Opinion
No. 18-10864
05-03-2019
Summary Calendar Appeal from the United States District Court for the Northern District of Texas
No. 3:17-CR-494-1 Before SMITH, WIENER, and WILLETT, Circuit Judges. PER CURIAM:
Pursuant to 5TH CIR. R. 47.5, the court has determined that this opinion should not be published and is not precedent except under the limited circumstances set forth in 5TH CIR. R. 47.5.4. --------
Kirk Keshler appeals his conviction of transporting and shipping child pornography in violation of 18 U.S.C. § 2252A(a)(1). In the factual basis for his guilty plea, Keshler admitted that he "knowingly transported and shipped child pornography using a means and facility of interstate and foreign commerce, and in and affecting interstate and foreign commerce by any means, including by computer." He also admitted that he used a peer-to-peer file-sharing program and the Internet to send and transmit sexually explicit images containing minors.
Keshler asserts that the factual basis is insufficient under Federal Rule of Criminal Procedure 11 because he did not admit that the offense caused the images to travel across state lines. Relying on Bond v. United States, 572 U.S. 844 (2014), Keshler contends that a conviction in the absence of such proof impermissibly intrudes on the police power of the states.

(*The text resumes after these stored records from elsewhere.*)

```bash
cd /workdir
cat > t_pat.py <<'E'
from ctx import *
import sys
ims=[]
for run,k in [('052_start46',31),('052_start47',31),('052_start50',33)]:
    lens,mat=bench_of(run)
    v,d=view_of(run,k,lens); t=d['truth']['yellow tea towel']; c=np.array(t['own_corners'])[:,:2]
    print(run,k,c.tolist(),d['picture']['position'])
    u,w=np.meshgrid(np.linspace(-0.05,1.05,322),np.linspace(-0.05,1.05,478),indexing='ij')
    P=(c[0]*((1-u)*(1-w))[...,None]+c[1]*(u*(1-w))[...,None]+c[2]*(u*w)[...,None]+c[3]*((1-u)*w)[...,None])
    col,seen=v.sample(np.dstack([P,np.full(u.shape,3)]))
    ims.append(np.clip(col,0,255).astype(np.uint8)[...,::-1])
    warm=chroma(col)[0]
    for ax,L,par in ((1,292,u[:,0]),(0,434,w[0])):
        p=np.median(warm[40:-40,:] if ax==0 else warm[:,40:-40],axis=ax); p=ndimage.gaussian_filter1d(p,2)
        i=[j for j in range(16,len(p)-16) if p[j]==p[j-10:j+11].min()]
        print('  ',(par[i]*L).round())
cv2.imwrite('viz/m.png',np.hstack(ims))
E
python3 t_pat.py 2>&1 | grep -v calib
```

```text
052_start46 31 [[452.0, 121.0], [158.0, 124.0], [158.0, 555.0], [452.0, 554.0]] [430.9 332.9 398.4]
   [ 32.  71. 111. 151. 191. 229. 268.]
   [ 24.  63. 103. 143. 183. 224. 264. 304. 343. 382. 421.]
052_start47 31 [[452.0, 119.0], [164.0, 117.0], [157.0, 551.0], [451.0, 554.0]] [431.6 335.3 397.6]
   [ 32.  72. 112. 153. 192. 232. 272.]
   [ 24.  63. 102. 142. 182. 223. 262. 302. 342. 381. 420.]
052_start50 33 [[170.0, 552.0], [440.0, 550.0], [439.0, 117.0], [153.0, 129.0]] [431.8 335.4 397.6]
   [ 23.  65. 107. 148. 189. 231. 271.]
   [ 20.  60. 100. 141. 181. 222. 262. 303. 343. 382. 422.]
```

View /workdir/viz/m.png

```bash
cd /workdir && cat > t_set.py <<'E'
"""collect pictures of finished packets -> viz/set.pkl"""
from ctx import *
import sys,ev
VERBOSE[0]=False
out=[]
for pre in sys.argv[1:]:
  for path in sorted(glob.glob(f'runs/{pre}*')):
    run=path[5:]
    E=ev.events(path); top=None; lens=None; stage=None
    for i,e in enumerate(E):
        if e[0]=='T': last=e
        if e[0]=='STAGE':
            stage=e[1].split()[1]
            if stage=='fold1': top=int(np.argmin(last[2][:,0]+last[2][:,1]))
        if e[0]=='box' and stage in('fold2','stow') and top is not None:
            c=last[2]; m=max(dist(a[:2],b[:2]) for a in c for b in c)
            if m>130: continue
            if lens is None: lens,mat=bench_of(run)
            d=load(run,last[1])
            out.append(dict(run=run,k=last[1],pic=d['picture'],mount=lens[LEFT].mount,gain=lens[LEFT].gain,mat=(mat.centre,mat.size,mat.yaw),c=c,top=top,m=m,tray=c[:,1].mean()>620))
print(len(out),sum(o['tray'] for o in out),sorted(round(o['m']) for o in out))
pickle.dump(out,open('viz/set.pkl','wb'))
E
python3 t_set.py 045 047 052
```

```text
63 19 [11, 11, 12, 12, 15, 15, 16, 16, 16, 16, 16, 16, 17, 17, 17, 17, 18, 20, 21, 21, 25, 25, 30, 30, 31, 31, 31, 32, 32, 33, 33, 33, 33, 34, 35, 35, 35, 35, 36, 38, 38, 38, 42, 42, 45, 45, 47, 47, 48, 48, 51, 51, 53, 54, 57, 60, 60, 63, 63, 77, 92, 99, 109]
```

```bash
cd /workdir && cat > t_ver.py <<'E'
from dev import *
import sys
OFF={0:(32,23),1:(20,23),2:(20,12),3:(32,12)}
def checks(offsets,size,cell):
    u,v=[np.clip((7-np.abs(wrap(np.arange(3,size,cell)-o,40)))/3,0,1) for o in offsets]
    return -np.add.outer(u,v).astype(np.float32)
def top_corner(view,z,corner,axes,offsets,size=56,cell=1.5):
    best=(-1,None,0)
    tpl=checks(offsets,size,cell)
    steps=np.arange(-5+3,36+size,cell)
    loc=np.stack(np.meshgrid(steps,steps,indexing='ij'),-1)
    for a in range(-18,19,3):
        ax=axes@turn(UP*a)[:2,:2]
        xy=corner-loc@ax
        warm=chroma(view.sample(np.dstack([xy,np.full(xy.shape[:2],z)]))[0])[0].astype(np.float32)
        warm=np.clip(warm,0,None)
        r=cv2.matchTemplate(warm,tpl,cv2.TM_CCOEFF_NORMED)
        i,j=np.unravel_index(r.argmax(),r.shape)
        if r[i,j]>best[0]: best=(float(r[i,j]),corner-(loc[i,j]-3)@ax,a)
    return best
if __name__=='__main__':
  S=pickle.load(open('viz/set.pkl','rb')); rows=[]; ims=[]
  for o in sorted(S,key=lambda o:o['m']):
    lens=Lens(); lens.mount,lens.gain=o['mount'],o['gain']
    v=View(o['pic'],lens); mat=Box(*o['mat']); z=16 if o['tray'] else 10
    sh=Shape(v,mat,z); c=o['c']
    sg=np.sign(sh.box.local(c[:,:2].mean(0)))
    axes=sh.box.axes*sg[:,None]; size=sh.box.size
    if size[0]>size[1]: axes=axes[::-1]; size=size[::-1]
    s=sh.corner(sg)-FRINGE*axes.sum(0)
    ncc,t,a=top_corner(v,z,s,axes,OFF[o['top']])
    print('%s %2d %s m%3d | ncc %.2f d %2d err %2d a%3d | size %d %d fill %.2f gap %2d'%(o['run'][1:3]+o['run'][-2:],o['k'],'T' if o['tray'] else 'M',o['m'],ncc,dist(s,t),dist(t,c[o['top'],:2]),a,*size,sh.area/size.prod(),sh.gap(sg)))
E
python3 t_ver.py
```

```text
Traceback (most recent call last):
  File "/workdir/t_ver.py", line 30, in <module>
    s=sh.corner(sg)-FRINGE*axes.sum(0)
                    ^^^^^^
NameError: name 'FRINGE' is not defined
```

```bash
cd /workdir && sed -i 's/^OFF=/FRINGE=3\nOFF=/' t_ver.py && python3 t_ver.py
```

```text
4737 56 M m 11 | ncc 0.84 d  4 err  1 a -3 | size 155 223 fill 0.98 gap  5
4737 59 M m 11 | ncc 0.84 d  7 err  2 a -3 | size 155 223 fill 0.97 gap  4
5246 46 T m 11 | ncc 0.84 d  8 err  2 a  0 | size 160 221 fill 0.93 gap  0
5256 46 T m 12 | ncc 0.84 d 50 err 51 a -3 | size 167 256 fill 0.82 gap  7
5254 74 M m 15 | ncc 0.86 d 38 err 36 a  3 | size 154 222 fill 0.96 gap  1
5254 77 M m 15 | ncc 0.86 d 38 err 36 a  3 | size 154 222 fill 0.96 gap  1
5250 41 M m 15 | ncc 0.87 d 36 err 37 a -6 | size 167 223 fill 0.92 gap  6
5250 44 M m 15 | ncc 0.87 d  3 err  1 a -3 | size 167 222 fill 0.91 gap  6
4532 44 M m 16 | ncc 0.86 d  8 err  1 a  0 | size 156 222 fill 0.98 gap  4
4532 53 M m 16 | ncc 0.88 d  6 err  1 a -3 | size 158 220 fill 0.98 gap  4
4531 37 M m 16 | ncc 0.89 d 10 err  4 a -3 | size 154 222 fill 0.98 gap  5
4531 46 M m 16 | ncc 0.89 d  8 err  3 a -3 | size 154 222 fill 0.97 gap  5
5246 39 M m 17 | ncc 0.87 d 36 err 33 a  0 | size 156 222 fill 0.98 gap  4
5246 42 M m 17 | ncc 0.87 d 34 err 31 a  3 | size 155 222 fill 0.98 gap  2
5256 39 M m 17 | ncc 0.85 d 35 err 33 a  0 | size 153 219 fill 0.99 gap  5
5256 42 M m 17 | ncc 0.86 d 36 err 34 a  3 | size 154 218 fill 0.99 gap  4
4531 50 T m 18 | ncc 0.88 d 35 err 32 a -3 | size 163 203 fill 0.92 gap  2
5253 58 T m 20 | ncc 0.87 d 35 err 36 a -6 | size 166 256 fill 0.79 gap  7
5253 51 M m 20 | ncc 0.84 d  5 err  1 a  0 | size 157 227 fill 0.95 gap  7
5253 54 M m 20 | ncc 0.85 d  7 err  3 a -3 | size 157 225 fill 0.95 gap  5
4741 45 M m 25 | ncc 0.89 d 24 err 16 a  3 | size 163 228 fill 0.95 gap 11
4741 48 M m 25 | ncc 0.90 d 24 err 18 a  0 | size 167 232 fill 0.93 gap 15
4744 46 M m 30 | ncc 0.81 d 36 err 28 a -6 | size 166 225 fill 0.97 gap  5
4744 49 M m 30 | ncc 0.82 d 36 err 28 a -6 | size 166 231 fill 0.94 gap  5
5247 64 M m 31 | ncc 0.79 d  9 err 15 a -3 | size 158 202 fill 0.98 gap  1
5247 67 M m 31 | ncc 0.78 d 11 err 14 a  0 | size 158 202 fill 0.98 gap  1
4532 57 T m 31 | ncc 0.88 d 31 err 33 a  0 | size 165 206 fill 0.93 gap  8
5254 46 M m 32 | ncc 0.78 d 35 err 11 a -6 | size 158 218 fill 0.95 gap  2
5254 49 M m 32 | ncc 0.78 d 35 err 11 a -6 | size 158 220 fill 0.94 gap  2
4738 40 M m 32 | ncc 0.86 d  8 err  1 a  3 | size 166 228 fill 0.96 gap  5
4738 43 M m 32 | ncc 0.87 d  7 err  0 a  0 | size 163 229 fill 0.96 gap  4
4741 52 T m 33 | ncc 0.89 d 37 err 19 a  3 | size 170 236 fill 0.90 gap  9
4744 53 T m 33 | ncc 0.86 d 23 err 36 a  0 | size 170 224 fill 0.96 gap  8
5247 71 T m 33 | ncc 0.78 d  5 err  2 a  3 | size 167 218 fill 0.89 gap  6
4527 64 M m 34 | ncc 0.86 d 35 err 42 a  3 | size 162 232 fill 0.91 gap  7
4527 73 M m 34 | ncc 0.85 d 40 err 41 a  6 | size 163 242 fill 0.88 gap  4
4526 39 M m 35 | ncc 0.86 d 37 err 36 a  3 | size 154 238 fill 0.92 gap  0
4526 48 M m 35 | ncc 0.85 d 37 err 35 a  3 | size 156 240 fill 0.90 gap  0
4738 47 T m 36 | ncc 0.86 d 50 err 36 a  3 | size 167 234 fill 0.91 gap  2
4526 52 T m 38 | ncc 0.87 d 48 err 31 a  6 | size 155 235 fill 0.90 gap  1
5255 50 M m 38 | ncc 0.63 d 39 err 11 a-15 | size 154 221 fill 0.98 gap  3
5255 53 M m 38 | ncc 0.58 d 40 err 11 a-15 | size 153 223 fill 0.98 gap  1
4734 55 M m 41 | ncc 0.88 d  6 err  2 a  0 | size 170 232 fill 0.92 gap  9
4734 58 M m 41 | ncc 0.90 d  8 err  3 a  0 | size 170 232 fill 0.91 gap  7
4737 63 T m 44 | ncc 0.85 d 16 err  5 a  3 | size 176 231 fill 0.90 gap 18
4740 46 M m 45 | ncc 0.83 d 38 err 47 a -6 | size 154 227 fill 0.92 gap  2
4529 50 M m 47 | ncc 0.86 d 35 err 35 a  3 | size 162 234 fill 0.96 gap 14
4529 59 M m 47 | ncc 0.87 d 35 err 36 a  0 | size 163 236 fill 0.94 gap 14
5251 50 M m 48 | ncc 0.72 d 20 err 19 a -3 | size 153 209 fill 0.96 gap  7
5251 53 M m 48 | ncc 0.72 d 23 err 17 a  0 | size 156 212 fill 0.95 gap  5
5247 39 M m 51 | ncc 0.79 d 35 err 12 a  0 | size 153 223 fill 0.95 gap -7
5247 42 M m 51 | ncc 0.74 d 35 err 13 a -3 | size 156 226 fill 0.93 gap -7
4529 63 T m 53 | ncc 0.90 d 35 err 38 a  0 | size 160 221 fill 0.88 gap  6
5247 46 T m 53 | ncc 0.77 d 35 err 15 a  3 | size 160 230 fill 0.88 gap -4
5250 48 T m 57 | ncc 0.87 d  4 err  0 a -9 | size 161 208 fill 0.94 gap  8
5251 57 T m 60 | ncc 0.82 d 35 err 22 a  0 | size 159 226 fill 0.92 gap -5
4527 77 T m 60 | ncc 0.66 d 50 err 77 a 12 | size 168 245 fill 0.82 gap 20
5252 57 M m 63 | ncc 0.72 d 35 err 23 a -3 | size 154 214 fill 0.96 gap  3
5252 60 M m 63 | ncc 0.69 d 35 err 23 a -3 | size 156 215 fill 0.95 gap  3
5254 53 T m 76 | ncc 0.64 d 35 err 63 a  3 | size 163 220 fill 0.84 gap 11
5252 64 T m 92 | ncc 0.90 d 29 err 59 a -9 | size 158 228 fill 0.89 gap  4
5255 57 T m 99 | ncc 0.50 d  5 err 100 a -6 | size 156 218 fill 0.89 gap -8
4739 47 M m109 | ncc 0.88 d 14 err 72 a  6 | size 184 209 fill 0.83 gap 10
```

We review Keshler's forfeited objection for plain error. See Puckett v. United States, 556 U.S. 129, 135 (2009). To establish plain error, Keshler must show a forfeited error that is clear or obvious and affects his substantial rights. See id. If he makes such a showing, we have the discretion to correct the error, but only if it seriously affects the fairness, integrity, or public reputation of judicial proceedings. See id.
We have rejected similar challenges. See, e.g., United States v. McCall, 833 F.3d 560, 564-65 (5th Cir. 2016); United States v. Looney, 606 F. App'x 744, 746-47 (5th Cir. 2015). Given the current state of the law, as Keshler concedes, the finding that there was a sufficient factual basis for his guilty plea was not a clear or obvious error. See Puckett, 556 U.S. at 135. He raises the issue to preserve it for further review.
The judgment is AFFIRMED. The government's motions for summary affirmance and, alternatively, for an extension of time to file its brief, are DENIED.